The 2009 budget made a commitment to cut carbon emissions by 34% by 2020. According to the Energy Savings Trust £8 billion of energy is wasted each year in the UK and that the average home could save £300 per year, which translates to £125 for every man, woman, and child; or a total of 1.5 tonnes of CO2.

In order to decrease energy consumption, mass education is needed across the country. The most efficient way to do this is through teachers. Teachers have a high through put of children each year and these children can help to educate the parents.

Generation Green is a an online schools programme, providing educational content and support linked to the curriculum which encourages Schools and individual pupils to undertake environmentally beneficial activities and changes in behaviour in exchange for leaves which can then be redeemed against a range of environmental incentives from seeds to windturbines. The programme was originally launched in 2008 and Crayon was appointed in 2009 to drive the programme forward into new areas.

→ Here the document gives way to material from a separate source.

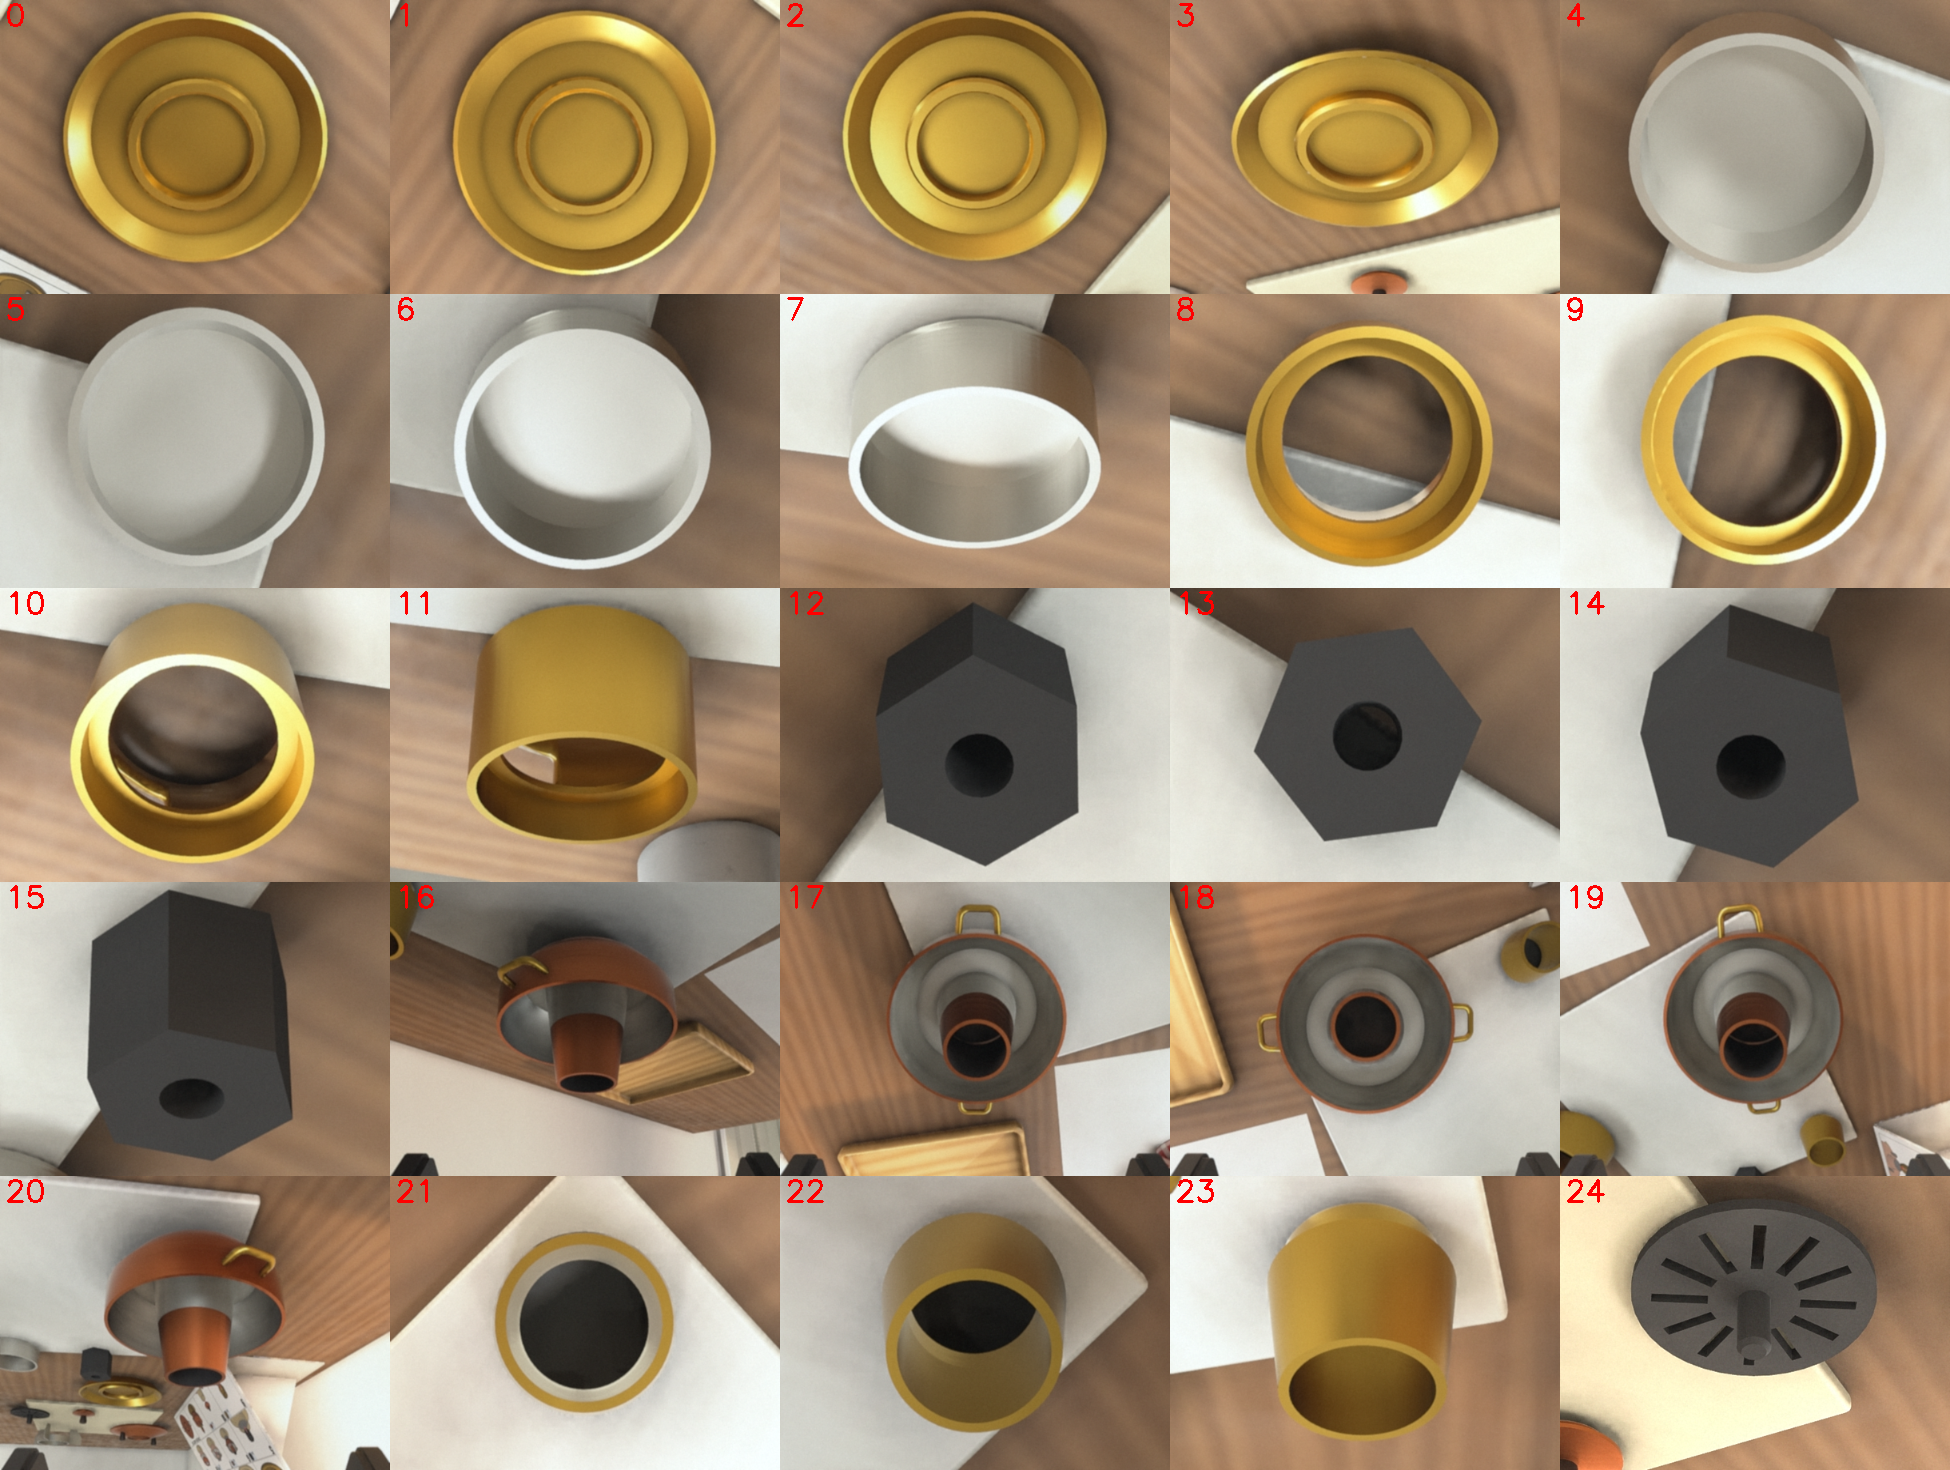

Despite being the greenest energy supplier in the UK this was not yet being recognised by consumers with British Gas ranking only 3rd amongst energy providers in the UK. [Source: British Gas own research.] British Gas wanted a long-term strategy to encourage greener behaviour amongst customers and non customers and to be recognised for its role at the forefront of sustainable energy promotion in the UK.

Four key objectives for the programme include:
• To enhance British Gas’ green credentials
• To help schools and consumers become more energy efficient
• To improve customer retention
• To build overall affinity with the British Gas brand

How do you change consumer’s habits towards energy, increase greener behaviour and in turn encourage people to become more energy efficient? Secondly, how do you increase retention, as well as enhance green credentials? The answer was that the programme needed to be:

1. Cost effective (we wanted to communicate with the whole of the UK)
2. Provide a test bed for ATL communications
3. Allow for speed of delivery (When we say want an action to happen we wanted to generate a rapid response)
4. We wanted to ‘act’ on our green attributes by minimising the use of paper
5. Wanted a programme that was scalable (we want to be able to talk to different audiences, adding more as the programme grows)

Strategy

Insight
Teachers are more aware of environmental issues than other adults, and in turn they encourage learners to be more aware. However, 80% of teachers say they struggle to decide which sustainable initiative to choose. The Generation Green programme is a direct response to this. [Source: Schooolzone Study 2009; Dubit/British Gas poll October 2009.]

Teachers have the ability to influence a continual stream of eager minds every year and these children in turn can influence the home as well as become green brand advocates in the future. British Gas is the brand of choice for the 16-24 yr old market (Mintel 2009).

We found that 13% of lessons currently address green issues, and children want this to double. Meanwhile 74% of children think being taught simple ways to stop damaging the environment is the best way to reach targets set at the United Nations Climate Change Conference in Copenhagen. [Source: Schoolzone study, 2009; Dubit/British Gas poll October 2009)

Execution

Generation Green is a green hub where teachers and children can interact digitally; to also allows for scalability in the future to include parents. The Generation Green website has two core components:

1. A Teacher’s Area: Where teachers select and download items from a bank of specially produced free lesson plan resources for primary and secondary schools. These plans have been produced for British Gas by educational experts and integrate within the National Curriculum. Within this teachers area there is a reward programme, whereby registered schools earn “Leaves” for participating in Generation Green. For example, a school can earn 100 Leaves for recycling old plastics and glass, or 20 Leaves for recycling a print cartridge. Leaves are also earned for downloading and using the lesson plans.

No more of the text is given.